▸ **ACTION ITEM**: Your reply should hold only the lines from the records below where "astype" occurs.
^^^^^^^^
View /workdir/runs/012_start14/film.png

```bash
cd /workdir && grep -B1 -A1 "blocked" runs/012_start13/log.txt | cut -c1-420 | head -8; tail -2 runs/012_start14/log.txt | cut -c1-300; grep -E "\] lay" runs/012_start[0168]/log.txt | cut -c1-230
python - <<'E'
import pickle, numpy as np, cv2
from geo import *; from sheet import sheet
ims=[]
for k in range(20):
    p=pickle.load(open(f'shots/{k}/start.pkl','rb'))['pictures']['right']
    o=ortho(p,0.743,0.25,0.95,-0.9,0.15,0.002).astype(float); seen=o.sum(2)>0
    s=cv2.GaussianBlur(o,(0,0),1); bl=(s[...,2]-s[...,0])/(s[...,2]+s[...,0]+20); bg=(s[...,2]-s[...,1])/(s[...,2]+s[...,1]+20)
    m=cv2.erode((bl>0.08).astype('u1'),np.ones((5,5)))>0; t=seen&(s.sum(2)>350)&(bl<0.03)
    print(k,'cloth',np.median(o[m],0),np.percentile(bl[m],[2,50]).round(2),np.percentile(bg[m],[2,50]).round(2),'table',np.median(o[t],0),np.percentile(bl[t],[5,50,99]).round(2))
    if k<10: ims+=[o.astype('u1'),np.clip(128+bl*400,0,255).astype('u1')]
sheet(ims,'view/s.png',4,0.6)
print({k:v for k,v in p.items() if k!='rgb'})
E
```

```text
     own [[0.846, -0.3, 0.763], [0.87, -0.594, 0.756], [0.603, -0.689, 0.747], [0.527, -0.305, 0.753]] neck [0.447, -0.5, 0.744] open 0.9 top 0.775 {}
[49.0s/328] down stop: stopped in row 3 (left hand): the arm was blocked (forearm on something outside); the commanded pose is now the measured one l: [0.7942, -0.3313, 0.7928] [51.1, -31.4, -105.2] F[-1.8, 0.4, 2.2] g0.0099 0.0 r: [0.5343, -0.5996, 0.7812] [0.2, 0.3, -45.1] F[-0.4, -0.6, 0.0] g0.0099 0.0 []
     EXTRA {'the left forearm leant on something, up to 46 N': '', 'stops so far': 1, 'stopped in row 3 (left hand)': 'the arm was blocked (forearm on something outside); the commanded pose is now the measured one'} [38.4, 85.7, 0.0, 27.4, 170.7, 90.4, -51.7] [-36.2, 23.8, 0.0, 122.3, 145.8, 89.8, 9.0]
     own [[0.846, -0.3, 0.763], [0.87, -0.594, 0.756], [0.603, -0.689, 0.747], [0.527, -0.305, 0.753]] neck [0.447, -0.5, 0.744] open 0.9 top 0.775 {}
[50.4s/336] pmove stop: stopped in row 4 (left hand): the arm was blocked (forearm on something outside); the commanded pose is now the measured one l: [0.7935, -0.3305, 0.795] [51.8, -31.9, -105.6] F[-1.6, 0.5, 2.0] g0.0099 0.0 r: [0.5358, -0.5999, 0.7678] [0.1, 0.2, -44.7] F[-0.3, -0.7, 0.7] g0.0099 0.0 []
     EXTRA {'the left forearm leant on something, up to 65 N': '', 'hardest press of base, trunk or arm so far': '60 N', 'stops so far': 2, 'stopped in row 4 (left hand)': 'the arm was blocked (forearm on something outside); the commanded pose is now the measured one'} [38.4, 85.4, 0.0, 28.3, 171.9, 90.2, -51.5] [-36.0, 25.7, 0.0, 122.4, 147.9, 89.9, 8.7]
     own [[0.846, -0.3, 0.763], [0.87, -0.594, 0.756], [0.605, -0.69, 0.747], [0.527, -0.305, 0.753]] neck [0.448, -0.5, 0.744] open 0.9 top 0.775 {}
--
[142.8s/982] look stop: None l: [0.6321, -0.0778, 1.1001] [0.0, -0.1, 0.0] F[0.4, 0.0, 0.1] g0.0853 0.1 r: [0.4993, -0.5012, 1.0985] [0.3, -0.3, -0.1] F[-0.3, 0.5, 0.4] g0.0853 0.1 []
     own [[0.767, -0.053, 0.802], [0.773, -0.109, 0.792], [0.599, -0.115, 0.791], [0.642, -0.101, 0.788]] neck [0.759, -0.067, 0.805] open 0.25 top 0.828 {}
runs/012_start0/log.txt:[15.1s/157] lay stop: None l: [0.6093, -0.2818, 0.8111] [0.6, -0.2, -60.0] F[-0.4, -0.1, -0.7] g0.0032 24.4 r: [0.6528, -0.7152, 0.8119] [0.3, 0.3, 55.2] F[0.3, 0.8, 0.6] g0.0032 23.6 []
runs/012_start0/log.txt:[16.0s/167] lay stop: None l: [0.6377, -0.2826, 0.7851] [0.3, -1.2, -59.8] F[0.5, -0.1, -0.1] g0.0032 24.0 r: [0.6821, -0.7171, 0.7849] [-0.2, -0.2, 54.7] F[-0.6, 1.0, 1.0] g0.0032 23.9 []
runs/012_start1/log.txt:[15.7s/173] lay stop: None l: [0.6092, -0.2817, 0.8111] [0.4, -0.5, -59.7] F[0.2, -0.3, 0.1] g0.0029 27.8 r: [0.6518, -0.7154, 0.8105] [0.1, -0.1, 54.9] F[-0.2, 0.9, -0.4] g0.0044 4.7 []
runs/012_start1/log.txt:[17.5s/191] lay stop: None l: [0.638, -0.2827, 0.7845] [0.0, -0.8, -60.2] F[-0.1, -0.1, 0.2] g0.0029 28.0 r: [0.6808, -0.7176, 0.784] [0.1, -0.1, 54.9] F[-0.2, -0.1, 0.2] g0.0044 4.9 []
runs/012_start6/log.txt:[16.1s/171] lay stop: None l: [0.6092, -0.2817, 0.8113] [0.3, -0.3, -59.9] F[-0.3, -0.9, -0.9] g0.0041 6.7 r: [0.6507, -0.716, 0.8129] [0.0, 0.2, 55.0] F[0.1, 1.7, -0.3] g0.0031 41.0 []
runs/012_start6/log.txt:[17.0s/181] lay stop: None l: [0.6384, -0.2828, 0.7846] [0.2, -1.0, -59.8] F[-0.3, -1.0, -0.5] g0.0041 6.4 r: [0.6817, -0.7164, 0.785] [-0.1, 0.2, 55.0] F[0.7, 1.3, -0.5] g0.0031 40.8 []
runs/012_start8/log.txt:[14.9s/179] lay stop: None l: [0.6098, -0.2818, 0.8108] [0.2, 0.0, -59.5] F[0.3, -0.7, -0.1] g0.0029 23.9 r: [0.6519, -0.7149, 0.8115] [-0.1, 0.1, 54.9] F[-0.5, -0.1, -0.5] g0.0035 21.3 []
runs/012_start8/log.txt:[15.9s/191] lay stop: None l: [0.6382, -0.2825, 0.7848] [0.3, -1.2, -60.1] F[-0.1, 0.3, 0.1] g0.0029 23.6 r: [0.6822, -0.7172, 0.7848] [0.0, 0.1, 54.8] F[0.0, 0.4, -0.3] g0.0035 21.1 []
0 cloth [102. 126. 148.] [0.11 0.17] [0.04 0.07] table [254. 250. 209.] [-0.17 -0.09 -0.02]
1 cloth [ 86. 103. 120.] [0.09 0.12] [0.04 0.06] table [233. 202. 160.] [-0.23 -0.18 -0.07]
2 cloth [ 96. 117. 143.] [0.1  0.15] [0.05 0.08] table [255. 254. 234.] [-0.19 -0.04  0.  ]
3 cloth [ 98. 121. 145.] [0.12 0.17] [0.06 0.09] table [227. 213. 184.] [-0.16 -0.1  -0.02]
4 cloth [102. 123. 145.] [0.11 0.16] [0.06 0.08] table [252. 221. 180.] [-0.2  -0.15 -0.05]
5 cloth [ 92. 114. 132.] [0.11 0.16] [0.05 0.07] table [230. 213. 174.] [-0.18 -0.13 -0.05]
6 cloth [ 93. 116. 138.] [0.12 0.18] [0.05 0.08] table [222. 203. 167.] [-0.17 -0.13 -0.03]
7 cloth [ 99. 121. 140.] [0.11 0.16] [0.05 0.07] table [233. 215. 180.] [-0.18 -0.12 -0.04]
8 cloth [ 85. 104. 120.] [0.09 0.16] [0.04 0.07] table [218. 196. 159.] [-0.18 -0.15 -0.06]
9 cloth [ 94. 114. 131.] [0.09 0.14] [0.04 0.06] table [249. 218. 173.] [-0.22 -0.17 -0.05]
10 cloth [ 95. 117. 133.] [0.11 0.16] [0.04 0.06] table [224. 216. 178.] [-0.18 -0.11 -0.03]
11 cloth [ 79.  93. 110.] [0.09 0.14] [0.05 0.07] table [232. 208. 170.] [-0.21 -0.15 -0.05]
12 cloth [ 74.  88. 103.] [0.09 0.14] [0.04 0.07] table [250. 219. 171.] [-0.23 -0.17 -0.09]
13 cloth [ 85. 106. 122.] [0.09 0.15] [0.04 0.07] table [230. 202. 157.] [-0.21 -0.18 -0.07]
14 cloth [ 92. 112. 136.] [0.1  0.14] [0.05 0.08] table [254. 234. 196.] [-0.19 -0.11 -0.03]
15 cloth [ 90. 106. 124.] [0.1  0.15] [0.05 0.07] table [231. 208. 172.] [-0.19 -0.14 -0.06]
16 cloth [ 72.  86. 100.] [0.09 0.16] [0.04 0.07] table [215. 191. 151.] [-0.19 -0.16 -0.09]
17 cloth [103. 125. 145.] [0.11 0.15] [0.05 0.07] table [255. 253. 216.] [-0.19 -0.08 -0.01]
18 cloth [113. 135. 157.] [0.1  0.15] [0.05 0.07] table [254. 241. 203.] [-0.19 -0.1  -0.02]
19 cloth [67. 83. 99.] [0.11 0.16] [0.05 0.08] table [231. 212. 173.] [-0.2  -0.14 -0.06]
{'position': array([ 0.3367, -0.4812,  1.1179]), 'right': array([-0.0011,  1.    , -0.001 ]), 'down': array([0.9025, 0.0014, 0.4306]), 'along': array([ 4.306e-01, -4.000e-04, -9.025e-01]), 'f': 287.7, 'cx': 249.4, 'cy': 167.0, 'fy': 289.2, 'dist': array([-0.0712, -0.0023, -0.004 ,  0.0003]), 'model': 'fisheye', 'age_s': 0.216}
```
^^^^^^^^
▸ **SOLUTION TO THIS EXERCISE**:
    o=ortho(p,0.743,0.25,0.95,-0.9,0.15,0.002).astype(float); seen=o.sum(2)>0
    m=cv2.erode((bl>0.08).astype('u1'),np.ones((5,5)))>0; t=seen&(s.sum(2)>350)&(bl<0.03)
    if k<10: ims+=[o.astype('u1'),np.clip(128+bl*400,0,255).astype('u1')]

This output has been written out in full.